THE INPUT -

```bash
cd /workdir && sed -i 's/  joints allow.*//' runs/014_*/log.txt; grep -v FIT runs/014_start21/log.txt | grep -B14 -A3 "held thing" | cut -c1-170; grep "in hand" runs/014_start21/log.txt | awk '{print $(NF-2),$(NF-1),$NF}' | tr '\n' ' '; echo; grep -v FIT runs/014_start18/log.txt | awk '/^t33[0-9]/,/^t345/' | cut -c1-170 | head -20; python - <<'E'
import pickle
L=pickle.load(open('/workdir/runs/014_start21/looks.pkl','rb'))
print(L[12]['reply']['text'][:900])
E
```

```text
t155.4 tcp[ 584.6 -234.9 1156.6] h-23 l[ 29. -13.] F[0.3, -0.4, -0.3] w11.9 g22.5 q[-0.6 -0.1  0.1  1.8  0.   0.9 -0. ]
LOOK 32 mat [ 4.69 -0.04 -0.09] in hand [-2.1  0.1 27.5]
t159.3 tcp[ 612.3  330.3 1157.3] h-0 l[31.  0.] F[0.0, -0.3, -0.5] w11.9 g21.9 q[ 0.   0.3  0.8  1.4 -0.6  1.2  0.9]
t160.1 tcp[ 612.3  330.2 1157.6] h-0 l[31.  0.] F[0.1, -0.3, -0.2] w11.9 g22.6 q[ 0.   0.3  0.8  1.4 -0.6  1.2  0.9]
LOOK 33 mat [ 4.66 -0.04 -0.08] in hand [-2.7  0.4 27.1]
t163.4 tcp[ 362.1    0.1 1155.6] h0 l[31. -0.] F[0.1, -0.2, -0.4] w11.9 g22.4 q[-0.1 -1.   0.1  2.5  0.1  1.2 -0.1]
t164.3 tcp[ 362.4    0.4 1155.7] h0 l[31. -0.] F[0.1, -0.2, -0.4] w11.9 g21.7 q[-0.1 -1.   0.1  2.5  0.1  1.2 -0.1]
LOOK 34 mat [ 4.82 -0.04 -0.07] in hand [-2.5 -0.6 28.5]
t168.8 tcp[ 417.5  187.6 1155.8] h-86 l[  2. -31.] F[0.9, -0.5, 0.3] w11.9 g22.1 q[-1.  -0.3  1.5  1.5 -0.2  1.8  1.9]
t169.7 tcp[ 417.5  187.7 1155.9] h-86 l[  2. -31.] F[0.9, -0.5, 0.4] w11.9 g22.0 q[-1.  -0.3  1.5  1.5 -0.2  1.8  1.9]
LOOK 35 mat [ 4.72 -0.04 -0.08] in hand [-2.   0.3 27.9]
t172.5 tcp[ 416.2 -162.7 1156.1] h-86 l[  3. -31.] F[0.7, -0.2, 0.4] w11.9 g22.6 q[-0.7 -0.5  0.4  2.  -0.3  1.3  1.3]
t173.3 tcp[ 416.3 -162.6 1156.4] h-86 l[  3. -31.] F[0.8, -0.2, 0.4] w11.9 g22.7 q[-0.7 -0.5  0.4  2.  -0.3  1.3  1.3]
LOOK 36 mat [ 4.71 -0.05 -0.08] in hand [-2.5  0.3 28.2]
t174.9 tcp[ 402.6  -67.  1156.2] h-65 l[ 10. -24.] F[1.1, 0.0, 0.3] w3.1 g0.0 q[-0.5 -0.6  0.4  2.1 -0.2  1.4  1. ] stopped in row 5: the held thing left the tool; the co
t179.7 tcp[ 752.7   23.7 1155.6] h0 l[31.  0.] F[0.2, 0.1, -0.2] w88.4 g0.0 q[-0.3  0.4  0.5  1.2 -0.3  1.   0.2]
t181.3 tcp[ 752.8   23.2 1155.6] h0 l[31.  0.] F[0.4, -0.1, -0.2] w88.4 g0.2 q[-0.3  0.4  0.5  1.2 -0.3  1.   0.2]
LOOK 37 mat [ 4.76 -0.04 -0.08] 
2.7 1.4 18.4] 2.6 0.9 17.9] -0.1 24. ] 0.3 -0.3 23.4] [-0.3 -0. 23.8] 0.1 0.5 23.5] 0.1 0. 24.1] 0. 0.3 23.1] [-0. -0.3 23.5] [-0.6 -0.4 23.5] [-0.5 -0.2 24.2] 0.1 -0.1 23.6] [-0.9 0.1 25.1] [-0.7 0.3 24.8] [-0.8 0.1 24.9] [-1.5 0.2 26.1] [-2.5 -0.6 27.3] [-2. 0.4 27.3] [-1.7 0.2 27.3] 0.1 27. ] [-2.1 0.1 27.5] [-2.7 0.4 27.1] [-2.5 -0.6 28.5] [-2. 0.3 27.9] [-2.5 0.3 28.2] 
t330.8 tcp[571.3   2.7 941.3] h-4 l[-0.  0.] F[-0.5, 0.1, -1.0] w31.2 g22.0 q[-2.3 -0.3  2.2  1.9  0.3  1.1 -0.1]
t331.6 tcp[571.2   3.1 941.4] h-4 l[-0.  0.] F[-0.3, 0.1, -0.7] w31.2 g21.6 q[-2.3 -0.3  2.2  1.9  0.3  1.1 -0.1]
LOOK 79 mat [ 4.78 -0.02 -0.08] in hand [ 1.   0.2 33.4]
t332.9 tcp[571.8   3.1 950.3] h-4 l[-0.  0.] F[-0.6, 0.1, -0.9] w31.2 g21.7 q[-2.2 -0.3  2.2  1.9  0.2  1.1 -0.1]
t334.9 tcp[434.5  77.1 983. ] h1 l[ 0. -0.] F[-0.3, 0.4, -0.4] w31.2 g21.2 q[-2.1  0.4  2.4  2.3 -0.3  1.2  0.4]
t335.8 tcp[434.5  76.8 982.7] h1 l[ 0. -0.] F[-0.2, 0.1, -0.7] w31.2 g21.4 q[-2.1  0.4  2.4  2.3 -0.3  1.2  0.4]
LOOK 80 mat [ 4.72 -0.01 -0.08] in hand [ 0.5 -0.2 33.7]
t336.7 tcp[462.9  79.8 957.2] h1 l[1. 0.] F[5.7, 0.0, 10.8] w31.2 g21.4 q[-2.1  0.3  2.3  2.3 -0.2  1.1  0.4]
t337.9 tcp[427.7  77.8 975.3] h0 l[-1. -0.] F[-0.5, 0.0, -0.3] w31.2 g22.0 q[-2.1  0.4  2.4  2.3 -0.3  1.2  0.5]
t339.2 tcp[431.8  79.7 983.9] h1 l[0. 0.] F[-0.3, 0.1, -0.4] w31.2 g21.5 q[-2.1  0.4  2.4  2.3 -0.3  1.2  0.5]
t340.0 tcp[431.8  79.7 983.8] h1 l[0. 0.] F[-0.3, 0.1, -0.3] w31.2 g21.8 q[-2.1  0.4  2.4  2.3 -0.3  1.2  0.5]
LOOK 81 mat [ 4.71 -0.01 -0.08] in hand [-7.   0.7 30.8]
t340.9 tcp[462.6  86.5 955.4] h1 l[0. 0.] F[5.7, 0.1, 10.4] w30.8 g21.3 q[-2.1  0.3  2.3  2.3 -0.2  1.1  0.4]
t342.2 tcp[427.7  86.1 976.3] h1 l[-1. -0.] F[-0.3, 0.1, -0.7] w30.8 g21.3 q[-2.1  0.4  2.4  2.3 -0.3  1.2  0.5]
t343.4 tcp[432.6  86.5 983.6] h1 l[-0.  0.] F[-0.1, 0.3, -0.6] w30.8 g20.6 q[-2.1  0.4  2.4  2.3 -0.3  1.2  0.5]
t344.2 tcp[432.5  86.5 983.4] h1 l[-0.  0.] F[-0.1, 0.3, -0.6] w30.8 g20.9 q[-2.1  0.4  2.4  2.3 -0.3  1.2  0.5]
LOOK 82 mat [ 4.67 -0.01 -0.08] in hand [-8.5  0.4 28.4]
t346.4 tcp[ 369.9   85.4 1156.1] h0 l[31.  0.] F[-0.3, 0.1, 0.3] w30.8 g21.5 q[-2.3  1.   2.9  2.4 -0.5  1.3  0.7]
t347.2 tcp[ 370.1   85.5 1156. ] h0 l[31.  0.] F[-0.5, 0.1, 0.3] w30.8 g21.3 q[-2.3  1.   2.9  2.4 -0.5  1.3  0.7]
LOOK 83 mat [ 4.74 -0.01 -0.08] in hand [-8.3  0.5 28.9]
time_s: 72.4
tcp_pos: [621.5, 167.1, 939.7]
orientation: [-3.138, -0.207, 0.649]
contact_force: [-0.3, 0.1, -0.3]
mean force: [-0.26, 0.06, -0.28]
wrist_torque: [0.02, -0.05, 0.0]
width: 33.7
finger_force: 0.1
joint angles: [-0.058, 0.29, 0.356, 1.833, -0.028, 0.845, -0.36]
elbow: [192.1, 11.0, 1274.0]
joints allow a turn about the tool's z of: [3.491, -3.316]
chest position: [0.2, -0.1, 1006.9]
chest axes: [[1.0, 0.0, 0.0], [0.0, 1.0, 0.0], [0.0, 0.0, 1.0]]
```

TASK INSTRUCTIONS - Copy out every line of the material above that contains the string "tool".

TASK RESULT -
t174.9 tcp[ 402.6  -67.  1156.2] h-65 l[ 10. -24.] F[1.1, 0.0, 0.3] w3.1 g0.0 q[-0.5 -0.6  0.4  2.1 -0.2  1.4  1. ] stopped in row 5: the held thing left the tool; the co
joints allow a turn about the tool's z of: [3.491, -3.316]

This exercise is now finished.